И Дарли продолжала воодушевленно объедать свой хлебный горшочек, а Тильда, попавшись на приманку, принялась потчевать их рассказом о трудностях, с которыми жена Джеймса Бонда столкнулась во время ремонта их особняка из коричневого песчаника. Корд украдкой взглянул на старшую сестру, и уголок его губ дрогнул в предназначенной только ей благодарной улыбке.
10. Саша
Когда Саше было десять лет, она так сильно влюбилась в Гаррисона Форда, что иногда, лежа в постели, рыдала от горя, что им никогда не быть вместе. Она понимала, что это дикость. Он взрослый мужчина, знаменитый актер, а она – ребенок, только начинающий замечать, что на ногах у нее прорастают волоски, и все это сливалось в трагедию настолько сокрушительную, что она едва могла видеть его в фильмах, когда в комнате присутствовал кто-нибудь еще. Братья заметили ее явную увлеченность и с тех пор безжалостно дразнили. Спустя много лет, листая какой-то журнал в маникюрном салоне и увидев, что Гаррисон носит сережку, она опять ощутила неловкость оттого, что когда-то была помешана на этом старике.

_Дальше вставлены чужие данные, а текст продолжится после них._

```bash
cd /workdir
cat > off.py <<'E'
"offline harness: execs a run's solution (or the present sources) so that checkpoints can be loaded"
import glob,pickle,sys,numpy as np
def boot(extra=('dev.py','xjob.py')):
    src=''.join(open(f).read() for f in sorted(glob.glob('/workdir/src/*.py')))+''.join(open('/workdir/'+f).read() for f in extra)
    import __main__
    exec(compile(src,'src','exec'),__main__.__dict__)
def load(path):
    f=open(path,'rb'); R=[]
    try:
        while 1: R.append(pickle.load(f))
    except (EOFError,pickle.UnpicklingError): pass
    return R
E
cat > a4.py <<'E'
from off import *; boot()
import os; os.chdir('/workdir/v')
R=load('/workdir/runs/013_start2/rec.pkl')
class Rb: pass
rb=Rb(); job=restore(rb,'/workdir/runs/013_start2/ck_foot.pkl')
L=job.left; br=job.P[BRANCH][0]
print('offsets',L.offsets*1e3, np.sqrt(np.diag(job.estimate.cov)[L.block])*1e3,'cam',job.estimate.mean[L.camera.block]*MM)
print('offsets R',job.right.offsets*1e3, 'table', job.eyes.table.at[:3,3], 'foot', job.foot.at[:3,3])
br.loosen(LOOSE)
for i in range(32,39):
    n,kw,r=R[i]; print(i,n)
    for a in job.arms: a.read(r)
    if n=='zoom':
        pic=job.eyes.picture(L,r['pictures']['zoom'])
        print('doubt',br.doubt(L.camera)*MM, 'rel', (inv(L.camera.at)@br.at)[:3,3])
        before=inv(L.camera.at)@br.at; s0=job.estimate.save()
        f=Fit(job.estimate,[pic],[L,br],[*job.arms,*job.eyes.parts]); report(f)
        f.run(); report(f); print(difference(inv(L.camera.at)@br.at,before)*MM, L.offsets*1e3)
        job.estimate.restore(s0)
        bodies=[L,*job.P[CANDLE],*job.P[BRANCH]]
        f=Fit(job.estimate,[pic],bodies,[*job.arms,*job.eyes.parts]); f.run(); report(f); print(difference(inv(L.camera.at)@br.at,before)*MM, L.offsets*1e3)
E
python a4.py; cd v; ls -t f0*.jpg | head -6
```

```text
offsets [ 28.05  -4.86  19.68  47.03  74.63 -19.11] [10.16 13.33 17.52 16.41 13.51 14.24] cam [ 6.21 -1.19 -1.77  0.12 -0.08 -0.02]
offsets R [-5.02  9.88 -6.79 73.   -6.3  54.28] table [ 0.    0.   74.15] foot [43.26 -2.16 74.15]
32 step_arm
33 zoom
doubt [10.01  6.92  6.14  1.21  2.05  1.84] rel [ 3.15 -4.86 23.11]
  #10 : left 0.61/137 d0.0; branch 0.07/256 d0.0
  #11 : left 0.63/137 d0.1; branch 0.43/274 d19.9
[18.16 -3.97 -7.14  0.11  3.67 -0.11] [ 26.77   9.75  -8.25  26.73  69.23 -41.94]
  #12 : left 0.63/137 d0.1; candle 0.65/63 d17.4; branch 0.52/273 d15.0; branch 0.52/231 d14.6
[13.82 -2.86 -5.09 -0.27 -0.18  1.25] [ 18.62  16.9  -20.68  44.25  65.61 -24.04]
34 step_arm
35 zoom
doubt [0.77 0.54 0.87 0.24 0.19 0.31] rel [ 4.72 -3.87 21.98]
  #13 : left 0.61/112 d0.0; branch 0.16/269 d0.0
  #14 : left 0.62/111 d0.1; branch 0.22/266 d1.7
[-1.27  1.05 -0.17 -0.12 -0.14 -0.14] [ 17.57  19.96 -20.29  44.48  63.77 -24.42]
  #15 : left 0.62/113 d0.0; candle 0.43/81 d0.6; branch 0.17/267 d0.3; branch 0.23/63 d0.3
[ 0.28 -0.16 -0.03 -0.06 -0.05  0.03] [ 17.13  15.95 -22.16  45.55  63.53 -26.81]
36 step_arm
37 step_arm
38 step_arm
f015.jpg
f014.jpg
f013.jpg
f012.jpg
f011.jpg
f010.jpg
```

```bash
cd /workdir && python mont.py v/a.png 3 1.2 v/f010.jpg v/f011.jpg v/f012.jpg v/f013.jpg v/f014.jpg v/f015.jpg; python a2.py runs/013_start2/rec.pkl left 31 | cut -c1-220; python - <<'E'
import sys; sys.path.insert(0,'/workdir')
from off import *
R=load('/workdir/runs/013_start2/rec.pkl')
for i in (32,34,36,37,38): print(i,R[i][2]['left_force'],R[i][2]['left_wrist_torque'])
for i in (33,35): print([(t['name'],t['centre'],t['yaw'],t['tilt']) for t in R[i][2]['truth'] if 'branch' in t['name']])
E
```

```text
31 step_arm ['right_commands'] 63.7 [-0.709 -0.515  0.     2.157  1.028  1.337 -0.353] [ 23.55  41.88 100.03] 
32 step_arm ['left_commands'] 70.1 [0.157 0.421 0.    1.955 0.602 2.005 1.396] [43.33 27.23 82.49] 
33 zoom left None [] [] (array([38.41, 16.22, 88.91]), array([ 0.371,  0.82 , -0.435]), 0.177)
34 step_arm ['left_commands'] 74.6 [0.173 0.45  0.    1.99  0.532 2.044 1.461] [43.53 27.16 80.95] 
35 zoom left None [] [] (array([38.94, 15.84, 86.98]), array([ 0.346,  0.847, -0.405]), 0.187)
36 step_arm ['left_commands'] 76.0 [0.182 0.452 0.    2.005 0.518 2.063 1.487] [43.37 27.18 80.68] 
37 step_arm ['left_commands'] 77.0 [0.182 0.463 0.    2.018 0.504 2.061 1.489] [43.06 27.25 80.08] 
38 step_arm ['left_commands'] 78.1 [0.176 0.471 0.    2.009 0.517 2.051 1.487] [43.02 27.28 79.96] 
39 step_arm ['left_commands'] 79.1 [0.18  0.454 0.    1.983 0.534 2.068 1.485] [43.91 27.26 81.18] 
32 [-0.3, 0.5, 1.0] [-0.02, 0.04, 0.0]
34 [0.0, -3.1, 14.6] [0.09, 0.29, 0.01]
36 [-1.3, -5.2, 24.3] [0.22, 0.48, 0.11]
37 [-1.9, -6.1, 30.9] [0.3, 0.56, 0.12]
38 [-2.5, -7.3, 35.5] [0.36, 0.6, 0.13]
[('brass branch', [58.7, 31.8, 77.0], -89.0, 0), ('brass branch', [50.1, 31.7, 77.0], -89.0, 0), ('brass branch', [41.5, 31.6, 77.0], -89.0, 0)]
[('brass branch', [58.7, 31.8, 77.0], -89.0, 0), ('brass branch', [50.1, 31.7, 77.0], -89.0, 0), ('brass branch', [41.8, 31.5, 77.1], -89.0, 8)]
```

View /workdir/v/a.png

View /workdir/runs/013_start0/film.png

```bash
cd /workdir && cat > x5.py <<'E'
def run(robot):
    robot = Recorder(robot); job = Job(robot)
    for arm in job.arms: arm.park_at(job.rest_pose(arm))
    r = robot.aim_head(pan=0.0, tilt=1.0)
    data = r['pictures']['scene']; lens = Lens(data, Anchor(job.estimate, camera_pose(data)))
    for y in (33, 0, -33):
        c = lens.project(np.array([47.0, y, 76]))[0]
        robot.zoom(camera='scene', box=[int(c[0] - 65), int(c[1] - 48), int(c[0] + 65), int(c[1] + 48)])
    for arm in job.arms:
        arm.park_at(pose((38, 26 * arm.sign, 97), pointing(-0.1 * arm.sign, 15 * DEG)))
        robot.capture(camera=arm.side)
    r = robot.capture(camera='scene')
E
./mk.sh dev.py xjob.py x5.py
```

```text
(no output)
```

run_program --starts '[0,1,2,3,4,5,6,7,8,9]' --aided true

Саша влюбилась в Корда еще до того, как он рассказал ей о своем детском увлечении, но его откровения, вероятно, поставили для нее точку. Однажды ночью они лежали в постели, слегка выпив, и она рассказала ему про Гаррисона.
– А с тобой в детстве бывало такое? – спросила она. – Такое же сильное и дурацкое увлечение?
– Ага, именно. Я был влюблен в Крошку Дебби, – признался он.